2. What costs do you expect to incur if the Board were to issue this proposed Statement in its current form as a final Statement?  How could the Board further reduce the costs of applying these requirements without significantly reducing the benefits to users of financial statements?

The costs to preparers are outweighed by the benefits of more accurate accounting.  See also response to # 7.

3. The Board decided to adopt a more principles-based approach to determine the primary beneficiary of a variable interest entity.  Do you believe the principles in paragraphs 14-14B of Interpretation 46(R), as amended by this proposed Statement, are sufficiently clear and operational?


5. This proposed Statement retains the quantitative analysis for situations in which an enterprise cannot determine whether it is the primary beneficiary through the qualitative analysis in paragraph 14A of Interpretation 46(R), as amended by this proposed Statement.  In Appendix A, each example either identifies a primary beneficiary or concludes that no primary beneficiary exists through a qualitative analysis.  The Board may consider removing the quantitative analysis for determining whether an enterprise is the primary beneficiary of a variable interest entity.  Do you believe that the quantitative analysis is necessary based on the proposed amended guidance for determining the primary beneficiary?  Do you believe that the quantitative analysis would be performed in many situations?  Why or why not?

The Department believes quantitative analysis should be retained.  Field-testing should help answer how often quantitative analysis would be required.

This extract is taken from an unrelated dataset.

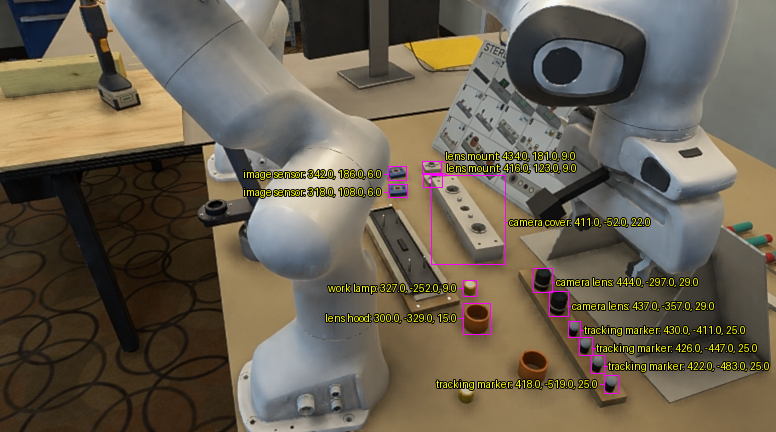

6. For the reasons stated in paragraph B6-B15 of this proposed Statement, the Board decided to require ongoing assessments to determine whether an entity is a variable interest entity and whether an enterprise is the primary beneficiary of a variable interest entity.  Do you agree with the Board’s decision to require ongoing assessments?  If not, please provide reasons (conceptual or otherwise) as to why you disagree with these requirements considering all of the proposed amendments in this proposed Statement.

The Department agrees with requiring ongoing assessments.

7. Do you believe that any exceptions to this proposed Statement should be made for private or not-for-profit entities?  If so, please articulate the conceptual basis and reasons for the exceptions.

We believe no exceptions should be made for the accounting.  If the Board determines that the cost of providing additional disclosures is excessive for private or not-for-profit entities, it should reduce or defer those disclosures for such entities. 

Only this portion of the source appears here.